Created By : Jatin Gogia
Reviewed By : Rajasekhar Valipishetty
Last Updated : Apr 06, 2023
HCF Calculator using the Euclid Division Algorithm helps you to find the Highest common factor (HCF) easily for 4240, 248 i.e. 8 the largest integer that leaves a remainder zero for all numbers.
HCF of 4240, 248 is 8 the largest number which exactly divides all the numbers i.e. where the remainder is zero. Let us get into the working of this example.
Consider we have numbers 4240, 248 and we need to find the HCF of these numbers. To do so, we need to choose the largest integer first and then as per Euclid's Division Lemma a = bq + r where 0 ≤ r ≤ b
Highest common factor (HCF) of 4240, 248 is 8.
HCF(4240, 248) = 8
Highest common factor or Highest common divisor (hcd) can be calculated by Euclid's algotithm.

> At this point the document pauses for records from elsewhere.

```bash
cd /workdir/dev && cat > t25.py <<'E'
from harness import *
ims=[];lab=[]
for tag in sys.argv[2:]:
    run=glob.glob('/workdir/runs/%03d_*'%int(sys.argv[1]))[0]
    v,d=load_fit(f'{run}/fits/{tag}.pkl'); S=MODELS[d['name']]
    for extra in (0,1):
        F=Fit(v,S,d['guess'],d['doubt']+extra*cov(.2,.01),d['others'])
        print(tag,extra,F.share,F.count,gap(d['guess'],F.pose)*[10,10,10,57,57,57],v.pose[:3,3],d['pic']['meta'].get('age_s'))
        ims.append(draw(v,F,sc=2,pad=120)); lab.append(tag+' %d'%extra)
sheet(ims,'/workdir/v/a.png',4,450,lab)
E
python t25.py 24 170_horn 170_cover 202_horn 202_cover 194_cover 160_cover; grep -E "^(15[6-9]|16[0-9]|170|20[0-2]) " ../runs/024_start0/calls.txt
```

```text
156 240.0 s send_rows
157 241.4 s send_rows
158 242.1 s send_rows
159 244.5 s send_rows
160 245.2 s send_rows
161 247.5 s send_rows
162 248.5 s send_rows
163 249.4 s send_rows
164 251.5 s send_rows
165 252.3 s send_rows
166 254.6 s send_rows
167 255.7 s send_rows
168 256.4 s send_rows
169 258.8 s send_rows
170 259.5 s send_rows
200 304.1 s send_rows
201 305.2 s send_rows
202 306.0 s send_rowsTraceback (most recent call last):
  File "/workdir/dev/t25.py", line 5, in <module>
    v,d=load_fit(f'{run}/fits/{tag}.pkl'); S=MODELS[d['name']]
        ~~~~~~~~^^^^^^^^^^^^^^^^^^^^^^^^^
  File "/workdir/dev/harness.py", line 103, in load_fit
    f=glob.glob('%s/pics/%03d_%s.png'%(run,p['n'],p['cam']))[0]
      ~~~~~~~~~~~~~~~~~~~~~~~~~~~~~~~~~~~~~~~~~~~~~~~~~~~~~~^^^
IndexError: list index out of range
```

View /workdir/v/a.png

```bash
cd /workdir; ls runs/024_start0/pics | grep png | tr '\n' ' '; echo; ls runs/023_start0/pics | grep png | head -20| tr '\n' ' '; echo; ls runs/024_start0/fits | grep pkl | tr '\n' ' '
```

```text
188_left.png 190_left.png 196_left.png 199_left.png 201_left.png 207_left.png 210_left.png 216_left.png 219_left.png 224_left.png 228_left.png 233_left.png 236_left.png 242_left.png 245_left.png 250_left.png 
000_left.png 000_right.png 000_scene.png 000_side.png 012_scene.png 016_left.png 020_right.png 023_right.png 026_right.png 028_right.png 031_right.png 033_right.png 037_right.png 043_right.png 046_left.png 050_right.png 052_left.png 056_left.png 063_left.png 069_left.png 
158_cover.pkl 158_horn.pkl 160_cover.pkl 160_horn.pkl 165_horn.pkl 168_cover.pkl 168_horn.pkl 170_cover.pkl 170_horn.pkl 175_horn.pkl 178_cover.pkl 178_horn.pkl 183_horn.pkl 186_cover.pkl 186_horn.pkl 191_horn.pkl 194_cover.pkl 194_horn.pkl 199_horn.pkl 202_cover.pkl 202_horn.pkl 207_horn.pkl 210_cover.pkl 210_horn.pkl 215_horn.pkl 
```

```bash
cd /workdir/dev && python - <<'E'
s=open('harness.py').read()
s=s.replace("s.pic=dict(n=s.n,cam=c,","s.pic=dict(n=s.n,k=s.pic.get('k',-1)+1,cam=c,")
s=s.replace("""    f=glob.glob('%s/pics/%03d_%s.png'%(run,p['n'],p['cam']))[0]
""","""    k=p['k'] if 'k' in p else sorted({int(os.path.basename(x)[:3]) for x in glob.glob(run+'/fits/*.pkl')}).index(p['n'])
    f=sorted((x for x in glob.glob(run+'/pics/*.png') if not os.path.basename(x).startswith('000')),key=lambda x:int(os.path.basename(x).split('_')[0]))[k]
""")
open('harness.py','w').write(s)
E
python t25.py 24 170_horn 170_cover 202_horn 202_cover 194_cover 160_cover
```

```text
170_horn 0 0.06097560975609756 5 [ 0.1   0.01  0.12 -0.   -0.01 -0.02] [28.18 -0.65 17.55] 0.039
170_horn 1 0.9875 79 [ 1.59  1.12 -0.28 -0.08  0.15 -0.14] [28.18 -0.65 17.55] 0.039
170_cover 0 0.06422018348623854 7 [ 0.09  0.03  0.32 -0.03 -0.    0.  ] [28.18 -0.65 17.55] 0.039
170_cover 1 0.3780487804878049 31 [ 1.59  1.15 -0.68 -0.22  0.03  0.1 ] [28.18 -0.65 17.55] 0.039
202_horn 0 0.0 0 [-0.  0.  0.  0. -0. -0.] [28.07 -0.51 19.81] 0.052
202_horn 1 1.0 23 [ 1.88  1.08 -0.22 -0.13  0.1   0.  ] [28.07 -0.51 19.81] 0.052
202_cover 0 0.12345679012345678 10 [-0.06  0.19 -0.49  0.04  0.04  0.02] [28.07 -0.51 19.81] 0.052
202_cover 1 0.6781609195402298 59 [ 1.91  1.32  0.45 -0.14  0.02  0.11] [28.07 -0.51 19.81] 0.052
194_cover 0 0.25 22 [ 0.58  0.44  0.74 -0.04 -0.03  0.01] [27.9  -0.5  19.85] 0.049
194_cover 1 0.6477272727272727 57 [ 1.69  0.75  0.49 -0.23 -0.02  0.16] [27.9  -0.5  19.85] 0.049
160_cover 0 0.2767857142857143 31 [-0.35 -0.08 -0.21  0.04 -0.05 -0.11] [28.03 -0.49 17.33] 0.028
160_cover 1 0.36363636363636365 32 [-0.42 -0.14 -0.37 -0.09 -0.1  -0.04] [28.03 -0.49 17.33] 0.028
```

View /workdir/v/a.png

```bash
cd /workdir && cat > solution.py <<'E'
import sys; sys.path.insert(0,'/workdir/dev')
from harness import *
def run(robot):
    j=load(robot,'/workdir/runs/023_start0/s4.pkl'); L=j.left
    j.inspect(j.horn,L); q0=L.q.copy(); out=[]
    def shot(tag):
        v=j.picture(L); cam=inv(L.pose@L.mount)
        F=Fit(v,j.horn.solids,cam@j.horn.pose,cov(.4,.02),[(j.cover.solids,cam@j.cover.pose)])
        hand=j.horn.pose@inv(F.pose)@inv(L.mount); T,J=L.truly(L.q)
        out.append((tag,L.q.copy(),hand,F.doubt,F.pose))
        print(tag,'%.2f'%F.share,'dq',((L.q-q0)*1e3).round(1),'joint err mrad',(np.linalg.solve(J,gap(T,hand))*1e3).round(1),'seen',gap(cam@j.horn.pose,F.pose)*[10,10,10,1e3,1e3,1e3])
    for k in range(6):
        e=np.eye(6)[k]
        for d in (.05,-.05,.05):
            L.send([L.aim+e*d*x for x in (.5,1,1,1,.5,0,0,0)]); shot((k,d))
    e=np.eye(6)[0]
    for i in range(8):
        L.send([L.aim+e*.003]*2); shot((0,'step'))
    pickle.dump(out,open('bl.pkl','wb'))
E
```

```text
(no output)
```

Highest common factor (HCF) of 4240, 248 is 8.
Step 1: Since 4240 > 248, we apply the division lemma to 4240 and 248, to get
4240 = 248 x 17 + 24
Step 2: Since the reminder 248 ≠ 0, we apply division lemma to 24 and 248, to get
248 = 24 x 10 + 8
Step 3: We consider the new divisor 24 and the new remainder 8, and apply the division lemma to get
24 = 8 x 3 + 0
The remainder has now become zero, so our procedure stops. Since the divisor at this stage is 8, the HCF of 4240 and 248 is 8
Notice that 8 = HCF(24,8) = HCF(248,24) = HCF(4240,248) .
Here are some samples of HCF using Euclid's Algorithm calculations.
1. What is the Euclid division algorithm?
Answer: Euclid's Division Algorithm is a technique to compute the Highest Common Factor (HCF) of given positive integers.
2. what is the HCF of 4240, 248?
Answer: HCF of 4240, 248 is 8 the largest number that divides all the numbers leaving a remainder zero.
3. How to find HCF of 4240, 248 using Euclid's Algorithm?
Answer: For arbitrary numbers 4240, 248 apply Euclid’s Division Lemma in succession until you obtain a remainder zero. HCF is the remainder in the last but one step.